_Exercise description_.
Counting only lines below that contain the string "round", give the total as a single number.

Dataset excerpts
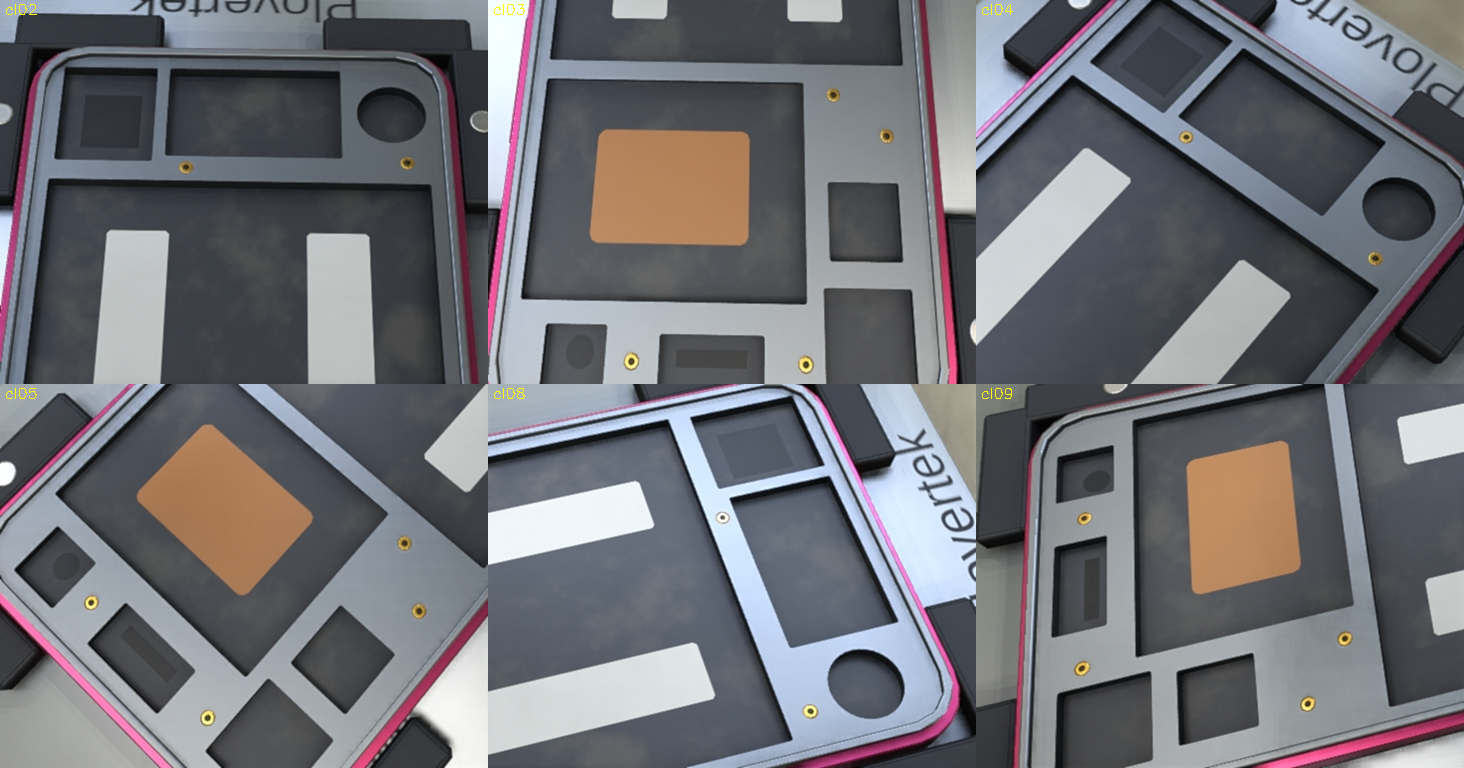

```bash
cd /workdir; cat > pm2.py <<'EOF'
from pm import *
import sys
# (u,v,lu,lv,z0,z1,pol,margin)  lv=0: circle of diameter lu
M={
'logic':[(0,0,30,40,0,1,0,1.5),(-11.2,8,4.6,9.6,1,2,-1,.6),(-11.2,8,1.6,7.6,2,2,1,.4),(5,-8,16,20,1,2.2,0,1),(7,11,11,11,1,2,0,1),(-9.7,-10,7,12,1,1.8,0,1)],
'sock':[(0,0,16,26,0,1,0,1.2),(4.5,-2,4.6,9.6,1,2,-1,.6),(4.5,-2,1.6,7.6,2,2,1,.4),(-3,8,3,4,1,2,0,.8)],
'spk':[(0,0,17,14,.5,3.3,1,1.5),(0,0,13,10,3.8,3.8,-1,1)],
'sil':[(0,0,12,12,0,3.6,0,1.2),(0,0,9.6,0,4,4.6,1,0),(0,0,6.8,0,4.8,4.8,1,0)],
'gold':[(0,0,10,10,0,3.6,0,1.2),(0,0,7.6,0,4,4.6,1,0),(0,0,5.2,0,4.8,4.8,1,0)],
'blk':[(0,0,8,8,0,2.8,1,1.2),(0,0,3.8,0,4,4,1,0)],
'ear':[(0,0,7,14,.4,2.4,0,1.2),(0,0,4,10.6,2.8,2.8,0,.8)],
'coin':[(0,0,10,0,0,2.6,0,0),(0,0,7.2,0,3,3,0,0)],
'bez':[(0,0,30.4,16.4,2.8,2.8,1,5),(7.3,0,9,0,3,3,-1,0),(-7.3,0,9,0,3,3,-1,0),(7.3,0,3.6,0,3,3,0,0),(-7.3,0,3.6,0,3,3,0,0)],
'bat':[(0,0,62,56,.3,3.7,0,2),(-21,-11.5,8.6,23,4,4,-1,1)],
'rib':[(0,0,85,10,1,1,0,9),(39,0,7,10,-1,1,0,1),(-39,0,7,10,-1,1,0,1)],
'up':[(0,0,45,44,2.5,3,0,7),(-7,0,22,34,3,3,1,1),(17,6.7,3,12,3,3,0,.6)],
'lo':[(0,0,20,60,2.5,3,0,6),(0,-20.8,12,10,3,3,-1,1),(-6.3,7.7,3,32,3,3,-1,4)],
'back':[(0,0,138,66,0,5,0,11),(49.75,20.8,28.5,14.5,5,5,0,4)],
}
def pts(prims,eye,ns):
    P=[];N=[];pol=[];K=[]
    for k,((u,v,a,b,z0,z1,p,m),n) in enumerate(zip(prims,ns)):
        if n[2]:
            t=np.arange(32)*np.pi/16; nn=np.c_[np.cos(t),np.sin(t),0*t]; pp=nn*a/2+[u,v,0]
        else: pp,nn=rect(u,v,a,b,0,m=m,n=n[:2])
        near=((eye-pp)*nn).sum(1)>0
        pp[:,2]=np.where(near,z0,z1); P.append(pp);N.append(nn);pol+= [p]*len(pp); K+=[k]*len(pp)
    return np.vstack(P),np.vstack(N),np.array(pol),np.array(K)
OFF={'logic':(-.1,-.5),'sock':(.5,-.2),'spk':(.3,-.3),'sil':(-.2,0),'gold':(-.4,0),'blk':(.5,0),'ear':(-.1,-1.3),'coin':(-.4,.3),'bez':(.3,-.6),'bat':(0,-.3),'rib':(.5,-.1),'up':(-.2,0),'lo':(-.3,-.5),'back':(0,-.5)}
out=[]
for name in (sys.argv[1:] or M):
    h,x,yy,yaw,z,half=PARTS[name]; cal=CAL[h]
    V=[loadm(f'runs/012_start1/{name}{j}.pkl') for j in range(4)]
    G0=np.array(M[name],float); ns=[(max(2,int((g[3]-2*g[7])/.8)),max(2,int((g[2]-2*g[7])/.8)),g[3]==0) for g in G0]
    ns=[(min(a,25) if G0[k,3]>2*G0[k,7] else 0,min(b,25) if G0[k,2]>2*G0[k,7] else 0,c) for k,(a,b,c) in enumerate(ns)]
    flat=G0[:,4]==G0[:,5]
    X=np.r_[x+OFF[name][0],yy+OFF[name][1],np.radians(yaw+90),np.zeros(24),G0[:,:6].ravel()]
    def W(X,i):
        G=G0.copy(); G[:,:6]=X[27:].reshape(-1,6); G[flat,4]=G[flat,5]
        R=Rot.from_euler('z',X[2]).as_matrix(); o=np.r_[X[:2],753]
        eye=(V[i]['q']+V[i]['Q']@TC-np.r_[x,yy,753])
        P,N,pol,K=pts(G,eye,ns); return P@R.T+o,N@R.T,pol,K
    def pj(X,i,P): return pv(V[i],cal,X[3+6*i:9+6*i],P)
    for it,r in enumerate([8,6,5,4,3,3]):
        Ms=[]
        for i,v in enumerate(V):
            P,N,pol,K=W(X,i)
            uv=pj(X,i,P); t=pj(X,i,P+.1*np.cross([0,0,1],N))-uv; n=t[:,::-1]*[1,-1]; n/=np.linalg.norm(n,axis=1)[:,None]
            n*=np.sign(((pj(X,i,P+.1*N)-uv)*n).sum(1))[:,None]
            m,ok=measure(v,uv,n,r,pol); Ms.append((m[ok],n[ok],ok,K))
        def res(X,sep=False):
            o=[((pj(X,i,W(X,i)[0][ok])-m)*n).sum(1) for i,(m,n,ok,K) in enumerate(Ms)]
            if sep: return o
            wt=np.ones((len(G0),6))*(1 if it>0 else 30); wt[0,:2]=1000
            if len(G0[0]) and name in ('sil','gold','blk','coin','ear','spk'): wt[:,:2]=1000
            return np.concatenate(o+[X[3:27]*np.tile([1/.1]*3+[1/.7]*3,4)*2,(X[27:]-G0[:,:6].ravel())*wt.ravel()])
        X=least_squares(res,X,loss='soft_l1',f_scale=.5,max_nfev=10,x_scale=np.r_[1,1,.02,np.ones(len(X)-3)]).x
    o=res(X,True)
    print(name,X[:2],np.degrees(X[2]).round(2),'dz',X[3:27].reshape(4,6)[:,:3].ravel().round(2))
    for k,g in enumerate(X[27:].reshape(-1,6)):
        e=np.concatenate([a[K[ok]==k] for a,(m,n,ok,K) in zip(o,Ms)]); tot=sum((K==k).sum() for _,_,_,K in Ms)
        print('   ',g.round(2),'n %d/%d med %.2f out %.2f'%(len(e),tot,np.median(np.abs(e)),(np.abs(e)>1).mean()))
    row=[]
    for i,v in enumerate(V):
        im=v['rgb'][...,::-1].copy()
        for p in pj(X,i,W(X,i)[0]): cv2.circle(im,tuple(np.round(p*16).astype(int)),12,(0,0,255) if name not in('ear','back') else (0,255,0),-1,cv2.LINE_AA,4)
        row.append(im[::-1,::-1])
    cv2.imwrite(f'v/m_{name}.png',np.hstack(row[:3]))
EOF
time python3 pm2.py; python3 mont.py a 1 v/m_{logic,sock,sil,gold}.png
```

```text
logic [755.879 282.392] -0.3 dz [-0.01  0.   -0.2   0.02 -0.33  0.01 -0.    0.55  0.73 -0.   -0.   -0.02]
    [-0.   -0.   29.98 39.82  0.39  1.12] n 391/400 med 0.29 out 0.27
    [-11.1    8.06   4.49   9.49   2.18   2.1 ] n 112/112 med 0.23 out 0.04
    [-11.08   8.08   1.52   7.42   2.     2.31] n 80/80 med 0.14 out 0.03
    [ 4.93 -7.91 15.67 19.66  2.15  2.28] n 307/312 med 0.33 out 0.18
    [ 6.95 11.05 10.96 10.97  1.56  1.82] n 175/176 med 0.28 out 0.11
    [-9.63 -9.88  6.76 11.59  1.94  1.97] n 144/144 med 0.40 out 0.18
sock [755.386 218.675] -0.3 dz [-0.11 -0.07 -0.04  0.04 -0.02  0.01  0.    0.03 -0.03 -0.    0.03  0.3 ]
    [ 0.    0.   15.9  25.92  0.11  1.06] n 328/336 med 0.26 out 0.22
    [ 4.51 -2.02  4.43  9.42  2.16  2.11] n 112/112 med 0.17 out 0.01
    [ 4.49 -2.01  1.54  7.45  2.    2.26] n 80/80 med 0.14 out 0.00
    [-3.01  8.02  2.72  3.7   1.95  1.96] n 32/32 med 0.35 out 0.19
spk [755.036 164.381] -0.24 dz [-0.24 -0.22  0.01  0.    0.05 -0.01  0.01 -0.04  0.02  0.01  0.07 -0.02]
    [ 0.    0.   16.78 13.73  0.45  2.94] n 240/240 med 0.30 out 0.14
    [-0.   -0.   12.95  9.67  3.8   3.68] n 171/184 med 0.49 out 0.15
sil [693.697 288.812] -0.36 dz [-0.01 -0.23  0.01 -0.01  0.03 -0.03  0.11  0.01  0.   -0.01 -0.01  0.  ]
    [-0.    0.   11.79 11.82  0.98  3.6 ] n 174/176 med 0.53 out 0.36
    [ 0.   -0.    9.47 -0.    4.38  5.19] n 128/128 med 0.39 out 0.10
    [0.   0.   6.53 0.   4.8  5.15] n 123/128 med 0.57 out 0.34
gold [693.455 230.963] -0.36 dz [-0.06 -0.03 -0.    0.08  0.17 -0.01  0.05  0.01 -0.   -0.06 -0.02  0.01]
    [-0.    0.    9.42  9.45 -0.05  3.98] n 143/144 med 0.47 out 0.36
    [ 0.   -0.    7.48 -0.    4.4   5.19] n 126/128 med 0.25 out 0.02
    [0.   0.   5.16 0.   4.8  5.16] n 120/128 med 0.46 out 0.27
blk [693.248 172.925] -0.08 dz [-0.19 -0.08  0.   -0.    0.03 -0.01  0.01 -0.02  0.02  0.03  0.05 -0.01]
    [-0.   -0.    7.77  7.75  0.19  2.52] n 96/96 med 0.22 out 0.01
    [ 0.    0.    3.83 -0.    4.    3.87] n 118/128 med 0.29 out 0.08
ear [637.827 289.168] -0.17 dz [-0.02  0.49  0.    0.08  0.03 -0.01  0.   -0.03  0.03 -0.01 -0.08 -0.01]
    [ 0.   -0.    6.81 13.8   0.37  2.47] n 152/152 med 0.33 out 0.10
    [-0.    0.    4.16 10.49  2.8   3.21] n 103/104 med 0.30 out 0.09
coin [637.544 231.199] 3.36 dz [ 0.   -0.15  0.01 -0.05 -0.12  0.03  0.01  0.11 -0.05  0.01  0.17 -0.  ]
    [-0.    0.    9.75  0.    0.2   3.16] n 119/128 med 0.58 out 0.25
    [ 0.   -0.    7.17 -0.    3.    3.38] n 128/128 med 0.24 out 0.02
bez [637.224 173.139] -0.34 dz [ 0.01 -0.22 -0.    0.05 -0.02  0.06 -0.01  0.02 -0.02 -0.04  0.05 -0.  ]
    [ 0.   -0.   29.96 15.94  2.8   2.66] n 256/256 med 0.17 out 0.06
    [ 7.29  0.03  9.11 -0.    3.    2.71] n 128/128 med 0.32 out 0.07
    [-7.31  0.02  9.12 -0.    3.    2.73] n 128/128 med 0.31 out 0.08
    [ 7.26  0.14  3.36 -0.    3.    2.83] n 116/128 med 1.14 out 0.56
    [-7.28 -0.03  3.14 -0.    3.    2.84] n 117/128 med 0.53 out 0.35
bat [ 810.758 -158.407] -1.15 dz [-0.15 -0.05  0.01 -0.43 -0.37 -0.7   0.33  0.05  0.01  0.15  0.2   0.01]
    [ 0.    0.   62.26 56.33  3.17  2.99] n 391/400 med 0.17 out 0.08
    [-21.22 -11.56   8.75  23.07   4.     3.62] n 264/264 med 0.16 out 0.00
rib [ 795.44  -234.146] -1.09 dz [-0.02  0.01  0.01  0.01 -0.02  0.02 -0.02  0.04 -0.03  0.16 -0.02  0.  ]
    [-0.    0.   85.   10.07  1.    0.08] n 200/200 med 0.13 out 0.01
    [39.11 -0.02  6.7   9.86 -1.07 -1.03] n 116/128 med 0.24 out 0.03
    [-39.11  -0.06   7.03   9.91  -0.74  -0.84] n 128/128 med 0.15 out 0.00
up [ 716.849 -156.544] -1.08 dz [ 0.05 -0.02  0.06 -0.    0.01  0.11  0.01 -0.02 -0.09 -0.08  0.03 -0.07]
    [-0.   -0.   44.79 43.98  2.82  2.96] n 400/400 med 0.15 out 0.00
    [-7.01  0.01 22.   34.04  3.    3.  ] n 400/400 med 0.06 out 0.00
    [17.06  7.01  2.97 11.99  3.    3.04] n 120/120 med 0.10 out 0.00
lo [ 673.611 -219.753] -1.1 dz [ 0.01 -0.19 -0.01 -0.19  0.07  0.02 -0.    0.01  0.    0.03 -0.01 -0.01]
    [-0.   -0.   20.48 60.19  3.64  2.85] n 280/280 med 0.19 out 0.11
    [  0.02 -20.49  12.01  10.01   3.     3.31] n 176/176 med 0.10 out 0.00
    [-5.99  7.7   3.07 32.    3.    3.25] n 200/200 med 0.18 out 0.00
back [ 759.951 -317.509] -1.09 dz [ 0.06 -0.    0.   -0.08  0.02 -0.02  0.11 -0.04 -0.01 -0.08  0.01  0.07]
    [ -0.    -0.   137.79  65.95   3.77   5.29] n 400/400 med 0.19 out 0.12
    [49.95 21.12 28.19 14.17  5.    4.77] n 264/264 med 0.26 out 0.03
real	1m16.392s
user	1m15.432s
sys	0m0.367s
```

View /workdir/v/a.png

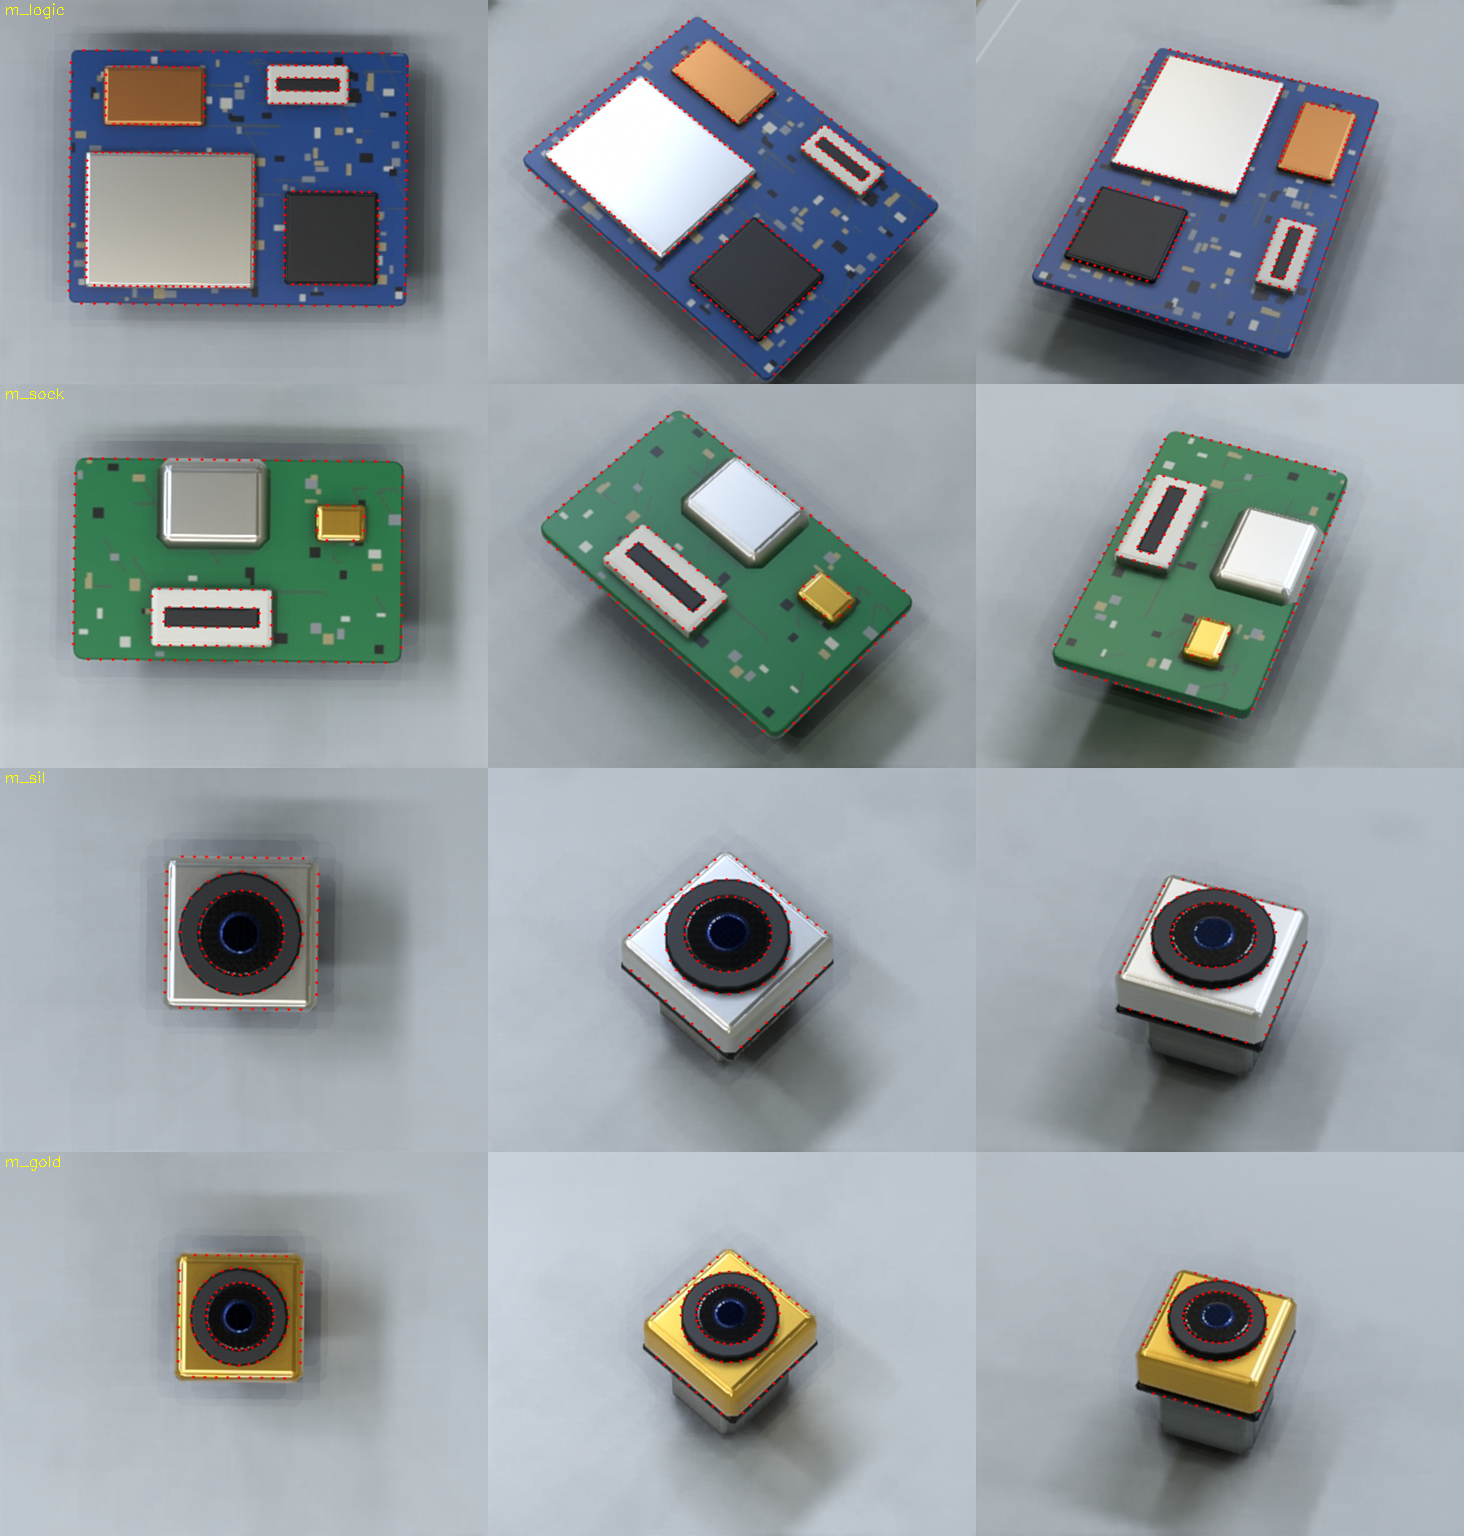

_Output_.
3